One of the best tools for diversifying your global portfolio is to use the best ETFs to execute your strategy and spread your risk, writes Jim Lowell of Forbes ETF Advisor.
iShares Barclays Aggregate Bond (AGG)
If Diamonds—that’s Dow Diamonds (DIA)—are an uncertain world’s best stock friend, this ETF’s aggregation of different duration investment grade bonds can tamp down any heartburn fire, save the flame of inflation.
Since our Fed has let us know in no uncertain terms that low rates will remain the rule, perhaps for as long as through 2014, this ETF in tandem with the DIA could be the two ETFs to own if you could own just two.
iShares Emerging Markets (EEM)
My answer to staying long at the emerging market party…which, at times, will feel like The Hangover Part III: own this stock stake and the iShares JPM Emerging Markets Bond (EMB, see below).
The top five country representations for EEM are China (17.4%), Brazil (15.6%), South Korea (14.9%), Taiwan (10.3%), and South Africa (7.7%). The top ten holdings are Samsung, Gazprom, Petrobras Preferred, China Mobile, America Movil, Petrobras, Taiwan Semiconductor, China Construction Bank, Industrial & Commercial Bank of China, and Itau Unibanco.
iShares Global Healthcare (IXJ)
One of our better calls in 2011: companies involved with the design, production, or sale of health care or medical products and services, with an eye on the necessary demographic trends and stories of aging boomers needing a youth-inducing crutch, as well as on the emerging market theme of new consumers demanding better health care.
The ETF seeks investment results that correspond to the price and yield performance of the S&P Global 1200 Healthcare Sector Index. The top ten holdings are Johnson & Johnson, Pfizer, Novartis, Roche Holding, Merck, GlaxoSmithKline, Abbott Labs, Sanofi, AstraZeneca, and Bayer.
iShares JPM Emerging Markets Bond (EMB)
You can’t finance emerging market growth without bonds. And you should only want to own the emerging markets stocks if you’d want to own the underlying debt instruments of the respective marketplaces.
Enter this ETF, which seeks investment results that correspond to the price and yield performance of the JPMorgan EMBI Global Core Index.
iShares MSCI Brazil (EWZ)
Real economy, real political stability, real middle, consumer class. The risk here is that this ETF will almost always trade in correlation to emerging markets as a whole, with the baby being placed in or thrown out with the bathwater. It’s a slippery risk I’m willing to take.
The fund seeks investment results that correspond to the price and yield performance of the MSCI Brazil Index. The top ten holdings are Petrobras Preferred, Vale Preferred, Itau Unibanco, Petrobras, Banco Bradesco, Cia de Bebidas das Americas, Vale, Itausa Investimentos, Brasil Foods, and Vale’s New York ADR.
iShares MSCI Japan (EWJ)
I’m long Japan but ultra short the Yen. Among the largest economies, Japan is slowing, but it can pull a currency lever and pick up its pace, a smart move that I think won’t be lost on the bureaucrats.
EWJ seeks investment results that correspond to the price and yield performance of the MSCI Japan Index. The top ten holdings are Toyota Motor, Mitsubishi UFJ Financial, Honda Motor, Canon, Sumitomo Mitsui Financial, Mizuho Financial Group, Takeda Pharmaceutical, Fanuc, Mitsubishi, and Mitsui & Co.
ProShares UltraShort Euro (EUO)
This leveraged ETF seeks investment results that correspond to twice the inverse daily performance of the US dollar price of the euro.
SPDR S&P Emerging Asia Pacific (GMF)
This fund seeks investment results that correspond to the price and yield performance of the S&P Asia Pacific Emerging BMI Index. The top three sectors are financials (25.8%), information technology (22.3%), and energy (13.2%).

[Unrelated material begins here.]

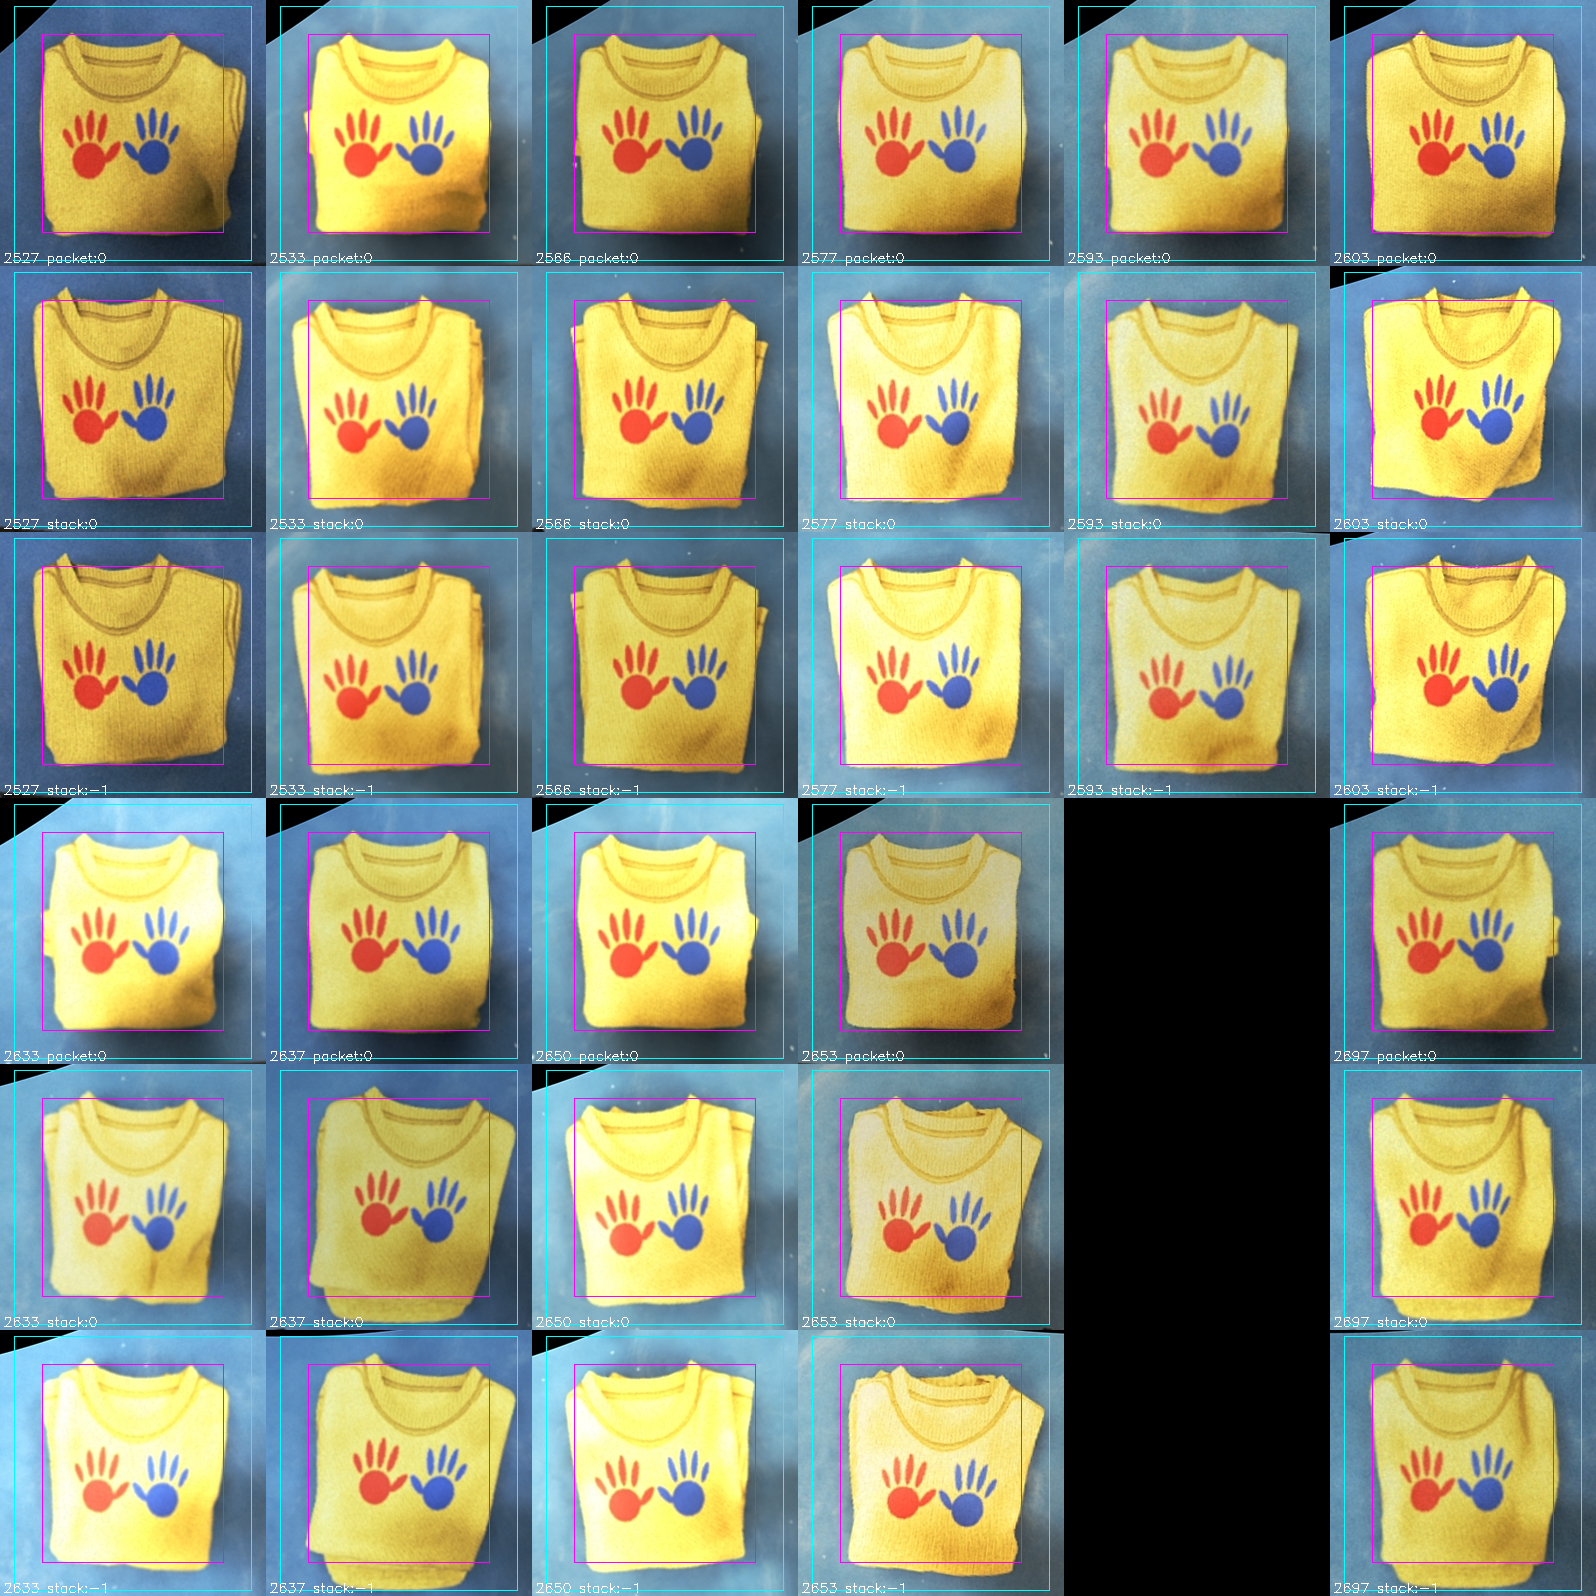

The top ten holdings are Taiwan Semiconductor, China Construction Bank, China Mobile, Industrial & Commercial Bank of China, PetroChina, Baidu, CNOOC, Reliance Industries, Infosys, and Hon Hai Precision.
Vanguard MSCI Emerging Markets (VWO)
Finally, this fund seeks investment results that correspond to the price and yield performance of the MSCI Emerging Markets Index. The top five country representations are China (17.9%), Brazil (15.1%), Korea (15%), Taiwan (10.6%), and S. Africa (7.9%).
The top ten holdings are Samsung , Petrobras, Vale, Taiwan Semiconductor, China Mobile, Gazprom, America Movil, Itau Unibanco, China Construction Bank, and Industrial & Commercial Bank of China.